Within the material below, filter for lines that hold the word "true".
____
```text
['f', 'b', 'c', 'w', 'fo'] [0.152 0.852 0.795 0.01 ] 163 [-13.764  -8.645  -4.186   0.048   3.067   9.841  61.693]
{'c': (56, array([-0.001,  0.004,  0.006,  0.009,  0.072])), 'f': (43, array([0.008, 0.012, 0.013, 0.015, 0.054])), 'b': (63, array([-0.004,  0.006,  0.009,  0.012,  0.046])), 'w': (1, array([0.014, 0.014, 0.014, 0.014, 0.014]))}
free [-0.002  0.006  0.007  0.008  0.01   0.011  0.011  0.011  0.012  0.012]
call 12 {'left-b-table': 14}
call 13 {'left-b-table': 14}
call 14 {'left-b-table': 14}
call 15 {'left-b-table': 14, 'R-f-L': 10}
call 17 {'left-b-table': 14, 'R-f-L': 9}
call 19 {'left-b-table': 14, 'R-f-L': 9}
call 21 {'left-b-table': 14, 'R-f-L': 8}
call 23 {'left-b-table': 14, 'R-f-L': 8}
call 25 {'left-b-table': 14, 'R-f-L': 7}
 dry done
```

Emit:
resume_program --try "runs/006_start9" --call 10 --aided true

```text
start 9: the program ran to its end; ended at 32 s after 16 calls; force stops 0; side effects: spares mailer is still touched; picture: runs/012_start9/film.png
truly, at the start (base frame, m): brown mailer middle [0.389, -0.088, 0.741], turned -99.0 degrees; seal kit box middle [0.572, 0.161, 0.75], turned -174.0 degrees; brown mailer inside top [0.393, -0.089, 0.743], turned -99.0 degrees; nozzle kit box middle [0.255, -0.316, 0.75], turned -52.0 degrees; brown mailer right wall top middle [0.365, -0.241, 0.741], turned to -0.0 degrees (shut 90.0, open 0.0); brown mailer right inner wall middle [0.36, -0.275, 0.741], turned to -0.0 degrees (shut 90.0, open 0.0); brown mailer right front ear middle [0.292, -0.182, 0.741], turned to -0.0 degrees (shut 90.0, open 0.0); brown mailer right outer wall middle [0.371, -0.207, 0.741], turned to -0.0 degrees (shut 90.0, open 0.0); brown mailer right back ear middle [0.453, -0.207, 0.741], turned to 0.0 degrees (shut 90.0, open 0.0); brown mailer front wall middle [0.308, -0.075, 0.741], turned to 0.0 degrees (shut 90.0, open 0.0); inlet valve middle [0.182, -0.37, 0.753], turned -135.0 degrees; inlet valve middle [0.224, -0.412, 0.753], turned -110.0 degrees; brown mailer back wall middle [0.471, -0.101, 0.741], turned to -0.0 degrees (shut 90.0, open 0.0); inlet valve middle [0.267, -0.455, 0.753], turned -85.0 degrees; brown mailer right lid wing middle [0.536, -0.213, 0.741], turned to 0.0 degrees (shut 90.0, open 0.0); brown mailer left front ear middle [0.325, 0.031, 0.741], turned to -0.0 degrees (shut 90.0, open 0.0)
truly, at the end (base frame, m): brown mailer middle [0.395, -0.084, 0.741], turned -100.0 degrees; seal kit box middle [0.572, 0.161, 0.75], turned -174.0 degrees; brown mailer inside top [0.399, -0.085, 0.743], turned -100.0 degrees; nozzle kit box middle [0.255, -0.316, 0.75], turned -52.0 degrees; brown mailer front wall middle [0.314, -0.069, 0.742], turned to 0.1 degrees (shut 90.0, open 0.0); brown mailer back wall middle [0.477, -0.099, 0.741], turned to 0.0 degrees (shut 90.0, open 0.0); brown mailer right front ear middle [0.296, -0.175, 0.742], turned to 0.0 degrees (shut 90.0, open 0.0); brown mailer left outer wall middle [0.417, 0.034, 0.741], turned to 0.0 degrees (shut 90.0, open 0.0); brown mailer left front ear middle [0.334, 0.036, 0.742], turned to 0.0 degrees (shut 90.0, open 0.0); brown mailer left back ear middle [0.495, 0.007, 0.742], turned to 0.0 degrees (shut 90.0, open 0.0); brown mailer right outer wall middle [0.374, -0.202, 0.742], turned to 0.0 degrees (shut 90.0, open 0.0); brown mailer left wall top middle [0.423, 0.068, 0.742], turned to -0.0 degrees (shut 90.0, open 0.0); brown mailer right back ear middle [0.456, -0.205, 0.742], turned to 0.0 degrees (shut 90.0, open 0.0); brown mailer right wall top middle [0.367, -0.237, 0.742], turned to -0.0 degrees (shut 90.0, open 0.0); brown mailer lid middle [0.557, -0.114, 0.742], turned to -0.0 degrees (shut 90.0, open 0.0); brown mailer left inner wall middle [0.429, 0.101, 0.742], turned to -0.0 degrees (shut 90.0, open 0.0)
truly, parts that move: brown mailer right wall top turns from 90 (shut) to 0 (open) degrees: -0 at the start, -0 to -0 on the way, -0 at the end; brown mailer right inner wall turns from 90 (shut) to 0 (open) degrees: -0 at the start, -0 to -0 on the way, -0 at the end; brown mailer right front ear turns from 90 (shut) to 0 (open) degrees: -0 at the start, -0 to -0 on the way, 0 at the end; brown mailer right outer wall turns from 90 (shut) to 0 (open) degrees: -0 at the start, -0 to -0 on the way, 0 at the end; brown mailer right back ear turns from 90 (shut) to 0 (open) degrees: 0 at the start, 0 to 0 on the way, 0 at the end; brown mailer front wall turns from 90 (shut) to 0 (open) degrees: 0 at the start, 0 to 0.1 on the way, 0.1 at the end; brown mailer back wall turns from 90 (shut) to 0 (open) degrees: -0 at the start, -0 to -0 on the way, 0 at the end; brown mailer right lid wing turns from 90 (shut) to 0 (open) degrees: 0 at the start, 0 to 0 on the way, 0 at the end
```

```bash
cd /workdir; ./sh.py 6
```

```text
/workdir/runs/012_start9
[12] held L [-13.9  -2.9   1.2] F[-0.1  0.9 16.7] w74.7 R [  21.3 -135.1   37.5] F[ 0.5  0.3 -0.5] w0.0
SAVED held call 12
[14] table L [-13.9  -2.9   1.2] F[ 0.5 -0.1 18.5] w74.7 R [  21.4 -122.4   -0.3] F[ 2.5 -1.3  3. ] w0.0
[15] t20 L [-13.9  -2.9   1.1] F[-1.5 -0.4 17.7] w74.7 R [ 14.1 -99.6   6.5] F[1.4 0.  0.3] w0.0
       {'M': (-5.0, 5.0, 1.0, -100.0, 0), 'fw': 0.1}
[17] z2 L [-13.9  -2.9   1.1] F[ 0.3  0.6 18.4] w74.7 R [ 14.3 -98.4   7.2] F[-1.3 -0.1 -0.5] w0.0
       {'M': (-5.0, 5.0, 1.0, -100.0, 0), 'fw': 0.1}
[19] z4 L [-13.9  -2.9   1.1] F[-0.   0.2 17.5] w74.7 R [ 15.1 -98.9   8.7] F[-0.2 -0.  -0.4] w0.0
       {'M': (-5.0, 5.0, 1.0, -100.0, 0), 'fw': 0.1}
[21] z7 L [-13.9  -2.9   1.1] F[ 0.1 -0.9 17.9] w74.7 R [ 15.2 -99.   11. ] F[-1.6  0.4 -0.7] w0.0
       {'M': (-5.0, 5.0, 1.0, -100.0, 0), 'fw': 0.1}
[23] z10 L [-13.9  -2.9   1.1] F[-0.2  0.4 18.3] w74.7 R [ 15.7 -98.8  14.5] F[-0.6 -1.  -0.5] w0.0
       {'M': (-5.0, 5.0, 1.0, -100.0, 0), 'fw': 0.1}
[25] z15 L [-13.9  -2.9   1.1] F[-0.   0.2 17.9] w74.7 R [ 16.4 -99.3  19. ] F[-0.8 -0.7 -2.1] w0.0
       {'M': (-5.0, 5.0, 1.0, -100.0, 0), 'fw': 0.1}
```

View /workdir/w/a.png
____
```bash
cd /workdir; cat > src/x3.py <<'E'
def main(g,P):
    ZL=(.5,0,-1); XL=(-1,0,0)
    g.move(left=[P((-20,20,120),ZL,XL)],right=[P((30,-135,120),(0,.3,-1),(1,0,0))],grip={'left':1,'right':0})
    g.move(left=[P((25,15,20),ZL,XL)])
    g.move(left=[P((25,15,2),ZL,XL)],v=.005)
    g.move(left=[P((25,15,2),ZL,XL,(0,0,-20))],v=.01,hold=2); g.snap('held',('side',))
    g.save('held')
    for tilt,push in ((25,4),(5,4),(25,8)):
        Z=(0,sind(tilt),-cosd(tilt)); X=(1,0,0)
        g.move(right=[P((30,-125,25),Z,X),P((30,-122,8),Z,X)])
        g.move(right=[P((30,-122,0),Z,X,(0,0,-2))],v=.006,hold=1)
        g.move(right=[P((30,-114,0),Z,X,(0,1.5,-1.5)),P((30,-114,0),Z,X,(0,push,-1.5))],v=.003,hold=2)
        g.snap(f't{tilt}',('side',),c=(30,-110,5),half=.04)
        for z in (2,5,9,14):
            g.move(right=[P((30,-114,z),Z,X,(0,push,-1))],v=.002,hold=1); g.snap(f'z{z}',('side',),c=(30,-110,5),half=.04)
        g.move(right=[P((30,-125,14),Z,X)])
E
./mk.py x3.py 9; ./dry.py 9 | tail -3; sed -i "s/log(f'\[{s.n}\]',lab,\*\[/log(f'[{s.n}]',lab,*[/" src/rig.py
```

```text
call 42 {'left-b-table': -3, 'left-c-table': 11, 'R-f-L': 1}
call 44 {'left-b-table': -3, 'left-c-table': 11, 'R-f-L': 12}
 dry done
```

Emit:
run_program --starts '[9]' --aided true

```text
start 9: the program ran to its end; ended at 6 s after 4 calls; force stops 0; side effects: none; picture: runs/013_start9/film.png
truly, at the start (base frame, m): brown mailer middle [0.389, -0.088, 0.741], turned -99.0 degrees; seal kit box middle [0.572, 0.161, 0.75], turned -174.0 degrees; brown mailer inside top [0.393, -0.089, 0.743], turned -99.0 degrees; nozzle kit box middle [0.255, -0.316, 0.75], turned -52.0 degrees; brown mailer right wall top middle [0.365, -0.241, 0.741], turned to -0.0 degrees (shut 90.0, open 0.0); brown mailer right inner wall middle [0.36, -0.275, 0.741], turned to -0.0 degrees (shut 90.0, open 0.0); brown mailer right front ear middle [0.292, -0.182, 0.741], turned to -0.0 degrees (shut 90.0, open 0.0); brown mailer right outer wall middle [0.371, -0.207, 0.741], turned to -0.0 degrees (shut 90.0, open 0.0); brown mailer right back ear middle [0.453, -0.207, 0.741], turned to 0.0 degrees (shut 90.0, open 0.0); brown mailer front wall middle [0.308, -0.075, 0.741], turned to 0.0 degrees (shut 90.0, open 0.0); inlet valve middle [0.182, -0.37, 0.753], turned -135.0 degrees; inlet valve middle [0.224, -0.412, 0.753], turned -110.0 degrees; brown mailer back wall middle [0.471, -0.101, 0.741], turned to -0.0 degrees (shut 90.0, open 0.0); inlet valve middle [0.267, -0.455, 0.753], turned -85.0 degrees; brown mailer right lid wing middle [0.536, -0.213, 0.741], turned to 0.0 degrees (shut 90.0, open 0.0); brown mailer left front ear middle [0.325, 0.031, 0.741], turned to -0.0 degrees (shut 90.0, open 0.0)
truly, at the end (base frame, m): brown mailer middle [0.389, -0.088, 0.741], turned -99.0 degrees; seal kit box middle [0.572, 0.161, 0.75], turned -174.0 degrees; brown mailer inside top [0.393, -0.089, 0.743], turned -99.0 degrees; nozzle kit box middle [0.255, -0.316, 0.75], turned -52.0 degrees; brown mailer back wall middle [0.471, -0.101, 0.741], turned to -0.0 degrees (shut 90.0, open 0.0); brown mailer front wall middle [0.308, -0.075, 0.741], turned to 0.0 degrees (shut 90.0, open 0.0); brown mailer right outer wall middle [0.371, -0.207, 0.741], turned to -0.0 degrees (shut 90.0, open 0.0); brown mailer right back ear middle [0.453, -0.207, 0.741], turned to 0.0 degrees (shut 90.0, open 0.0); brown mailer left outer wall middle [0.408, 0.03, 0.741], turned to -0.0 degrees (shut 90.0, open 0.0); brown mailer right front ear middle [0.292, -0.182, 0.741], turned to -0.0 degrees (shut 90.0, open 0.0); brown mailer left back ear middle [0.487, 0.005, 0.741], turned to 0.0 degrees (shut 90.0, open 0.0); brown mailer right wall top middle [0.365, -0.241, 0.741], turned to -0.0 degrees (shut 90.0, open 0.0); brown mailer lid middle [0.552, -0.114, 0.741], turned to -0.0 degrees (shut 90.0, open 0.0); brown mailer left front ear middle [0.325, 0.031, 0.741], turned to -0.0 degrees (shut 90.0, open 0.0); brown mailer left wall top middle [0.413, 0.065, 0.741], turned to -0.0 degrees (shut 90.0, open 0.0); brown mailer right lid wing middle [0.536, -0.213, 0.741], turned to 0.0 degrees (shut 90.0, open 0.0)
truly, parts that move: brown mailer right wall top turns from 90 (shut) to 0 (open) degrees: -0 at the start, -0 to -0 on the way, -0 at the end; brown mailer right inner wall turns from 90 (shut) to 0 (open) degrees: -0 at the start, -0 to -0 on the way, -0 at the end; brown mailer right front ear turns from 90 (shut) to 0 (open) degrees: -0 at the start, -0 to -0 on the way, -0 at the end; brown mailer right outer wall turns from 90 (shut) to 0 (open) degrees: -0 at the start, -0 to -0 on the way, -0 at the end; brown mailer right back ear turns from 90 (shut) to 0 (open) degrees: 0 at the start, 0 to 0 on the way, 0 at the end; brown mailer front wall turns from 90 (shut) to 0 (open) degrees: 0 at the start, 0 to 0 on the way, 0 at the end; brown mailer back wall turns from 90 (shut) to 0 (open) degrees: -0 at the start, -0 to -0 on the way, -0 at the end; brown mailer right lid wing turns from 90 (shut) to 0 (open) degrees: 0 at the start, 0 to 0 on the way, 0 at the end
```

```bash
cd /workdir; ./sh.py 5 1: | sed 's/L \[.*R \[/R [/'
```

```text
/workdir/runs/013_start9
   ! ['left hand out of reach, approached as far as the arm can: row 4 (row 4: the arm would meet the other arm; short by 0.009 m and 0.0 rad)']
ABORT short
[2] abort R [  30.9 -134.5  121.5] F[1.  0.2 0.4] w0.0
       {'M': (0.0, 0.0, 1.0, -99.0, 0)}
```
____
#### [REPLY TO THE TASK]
resume_program --try "runs/006_start9" --call 10 --aided true
run_program --starts '[9]' --aided true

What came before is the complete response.